ESTRELA SOLITÁRIA

Simone Tebet || Crédito: Dida Sampaio/Estadão Conteúdo

Protagonista na CPI da Covid-19, senadora Simone Tebet sustenta – até agora – a única candidatura feminina à Presidência do Brasil. Ela explica o que isso significa

Por Dado Abreu e Paulo Vieira

O caminho até as eleições presidenciais de outubro não será fácil para Simone Tebet, a única pré-candidata mulher da disputa, e pode se fechar a qualquer momento. O MDB da senadora do Mato Grosso do Sul exibe, há décadas, inabalável vocação adesista. Mas, em 2022, na busca de um candidato viável com perfil de centro, a sigla definiu acordo com dois outros partidos, o União Brasil e o PSDB. Assim, caso a senadora siga com seu já tradicional 1% nas pesquisas eleitorais, poderá ter seu nome rifado mais à frente. Mas seu principal oponente nesse arranjo, o governador paulista João Doria (PSDB), além de igualmente patinar nas pesquisas, tem maior índice de rejeição. A parlamentar viveu um 2021 auspicioso, ano em que sua pré-candidatura foi lançada. De início, houve a tentativa vã de se eleger presidente do Senado contra Rodrigo Pacheco (PSD-MG), que angariou apoios à esquerda e à direita; depois, teve performance notável na CPI da Covid-19, protagonizando o melhor momento das muitas sessões da comissão, quando extraiu do relutante deputado Luis Miranda (Republicanos-DF) a delação do nome do líder do governo na Câmara, Ricardo Barros, que teria interesses nada republicanos num contrato de fornecimento de vacinas. Simone, filha do ex-senador mato-grossense Ramez Tebet (1936-2006), tem experiência executiva, tendo sido prefeita por dois mandatos em Três Lagoas (MS) e vice- -governadora de seu estado.
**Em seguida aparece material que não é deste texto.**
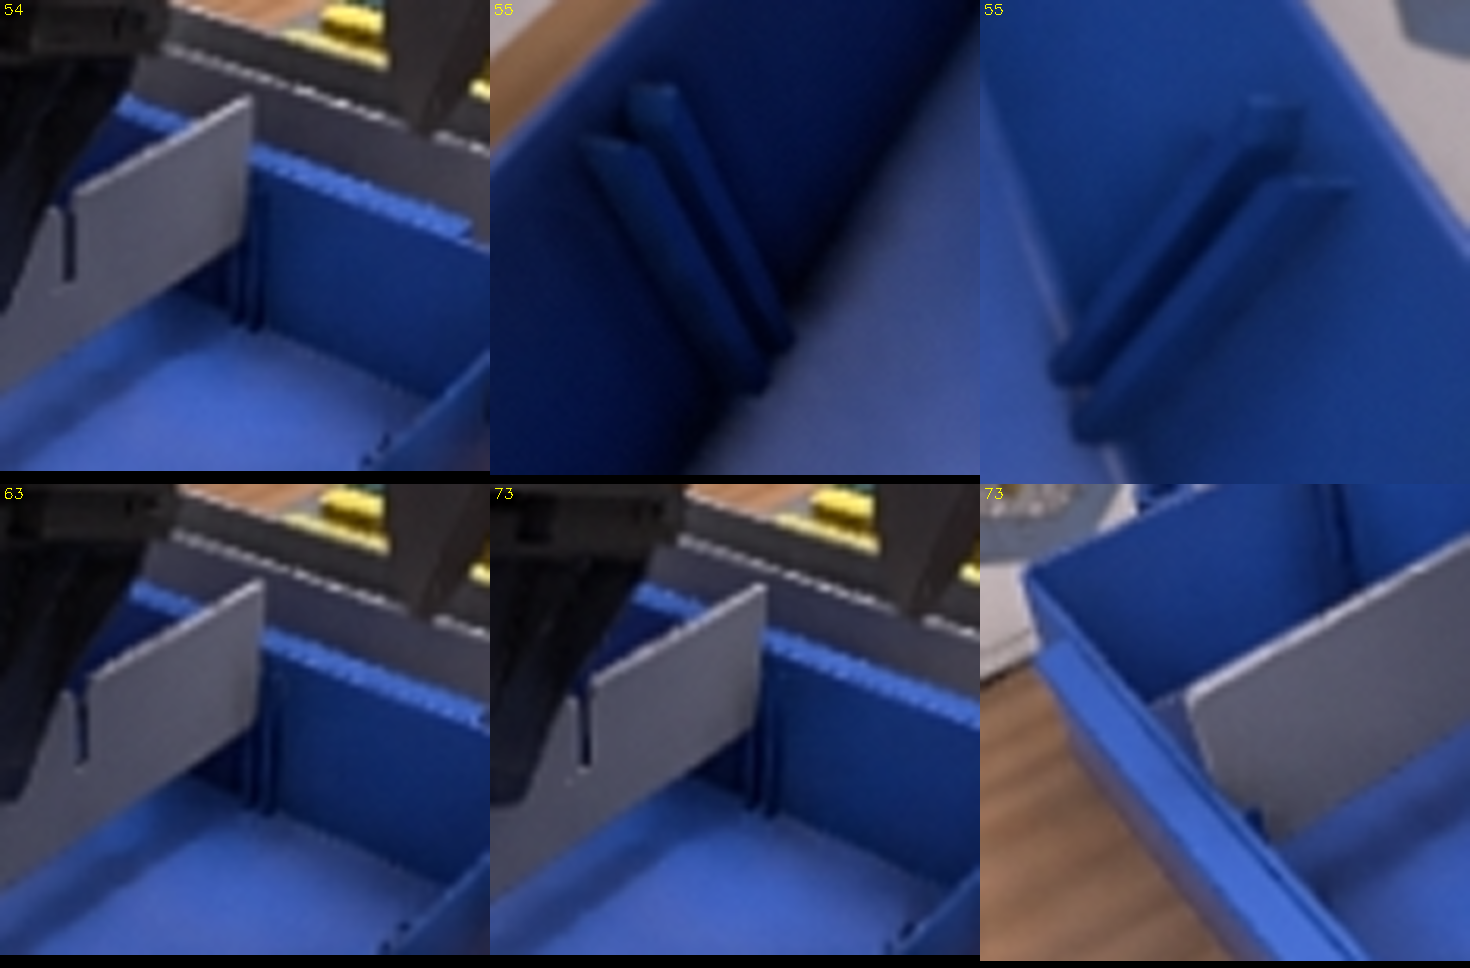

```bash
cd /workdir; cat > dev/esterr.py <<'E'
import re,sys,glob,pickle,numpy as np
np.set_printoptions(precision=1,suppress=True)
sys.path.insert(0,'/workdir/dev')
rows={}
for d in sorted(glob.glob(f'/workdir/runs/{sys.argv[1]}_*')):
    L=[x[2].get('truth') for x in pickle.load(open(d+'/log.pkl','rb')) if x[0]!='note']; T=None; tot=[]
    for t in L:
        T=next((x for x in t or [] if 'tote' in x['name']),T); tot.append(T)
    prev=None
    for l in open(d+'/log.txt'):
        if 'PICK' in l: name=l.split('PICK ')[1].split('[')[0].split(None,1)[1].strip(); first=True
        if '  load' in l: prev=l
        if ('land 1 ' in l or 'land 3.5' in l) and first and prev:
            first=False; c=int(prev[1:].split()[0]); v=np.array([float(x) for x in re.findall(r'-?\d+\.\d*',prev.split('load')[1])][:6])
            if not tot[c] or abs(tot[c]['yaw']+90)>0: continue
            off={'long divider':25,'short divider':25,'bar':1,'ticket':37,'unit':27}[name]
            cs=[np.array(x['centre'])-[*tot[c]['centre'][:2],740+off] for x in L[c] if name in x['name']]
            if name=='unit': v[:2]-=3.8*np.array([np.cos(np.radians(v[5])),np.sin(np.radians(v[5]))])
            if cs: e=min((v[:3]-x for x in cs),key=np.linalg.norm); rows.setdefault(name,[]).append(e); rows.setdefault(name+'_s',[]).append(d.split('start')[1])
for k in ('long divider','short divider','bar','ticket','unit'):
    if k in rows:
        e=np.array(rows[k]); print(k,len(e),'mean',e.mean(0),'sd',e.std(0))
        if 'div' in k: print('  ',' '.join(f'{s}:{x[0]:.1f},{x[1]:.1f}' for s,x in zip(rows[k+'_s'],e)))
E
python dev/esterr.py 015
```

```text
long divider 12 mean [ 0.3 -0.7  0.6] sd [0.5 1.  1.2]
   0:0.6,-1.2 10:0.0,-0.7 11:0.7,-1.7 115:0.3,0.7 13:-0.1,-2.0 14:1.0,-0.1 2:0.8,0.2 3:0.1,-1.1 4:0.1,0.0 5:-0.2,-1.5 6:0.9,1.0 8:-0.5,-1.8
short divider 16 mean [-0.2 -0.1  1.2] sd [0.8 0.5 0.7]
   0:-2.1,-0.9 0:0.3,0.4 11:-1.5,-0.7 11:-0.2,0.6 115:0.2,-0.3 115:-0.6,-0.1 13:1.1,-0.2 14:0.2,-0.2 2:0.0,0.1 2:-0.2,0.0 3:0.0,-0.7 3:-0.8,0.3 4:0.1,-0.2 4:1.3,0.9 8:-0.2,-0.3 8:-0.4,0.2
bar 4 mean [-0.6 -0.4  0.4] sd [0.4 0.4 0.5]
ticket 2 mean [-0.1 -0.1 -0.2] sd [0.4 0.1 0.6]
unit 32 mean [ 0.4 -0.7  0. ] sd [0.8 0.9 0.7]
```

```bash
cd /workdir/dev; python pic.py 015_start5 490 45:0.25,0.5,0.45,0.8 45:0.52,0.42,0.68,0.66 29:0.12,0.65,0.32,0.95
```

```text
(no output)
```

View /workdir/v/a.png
Já como senadora, presidiu a CCJ e participou da CPI da Covid por uma via heterodoxa, representando a bancada feminina da casa, já que nenhuma das 13 senadoras aparecia como membro titular da comissão. Aqui, os principais momentos da entrevista da senadora com os editores de PODER.

MULHER CANDIDATA PROCURA

“O fato de ser a única mulher pré-candidata foi uma das principais razões para eu aceitar essa missão. Entendo que o problema do Brasil é tão grave, são tantos retrocessos, que eu não podia me furtar, mesmo sabendo que meu mandato se encerra em 2022, de dar minha parcela de contribuição diante do cenário catastrófico que o Brasil atravessa. Paralelo a isso, [há] a responsabilidade de ser pré-candidata do maior partido do Brasil, que foi decisivo no processo de liberdades públicas quando vozes se calaram e partidos foram extintos – foi o MDB que acolheu essas vozes. Uma das pautas, que nós não podemos deixar sequestradas pela esquerda, é a da justiça social e a dos direitos das minorias, uma causa que sempre foi do MDB. Minha pré- -candidatura é um resgate da minha história como mulher. Entrei na vida pública porque queria servir de forma diferente e creio que, de algum modo, estou representando todas as mulheres que fazem política no Brasil. O Brasil da desigualdade social sem precedentes, o Brasil da inflação, do desemprego, da violência contra a mulher, não pode, neste momento, prescindir de um timbre feminino.”

A VOZ FEMININA

“Pesquisas mostram que mulheres são as mais indecisas neste momento no eleitorado. O que significa [querer] não continuar com o presente, nem voltar ao passado. Acredito que esta eleição quem novamente irá decidir são as mulheres. E não apenas porque somos maioria. Porque somos as primeiras a ver e a sentir, na pele, o desgoverno. Lembramos também dos escândalos do passado, não apenas de corrupção, mas de má gestão.”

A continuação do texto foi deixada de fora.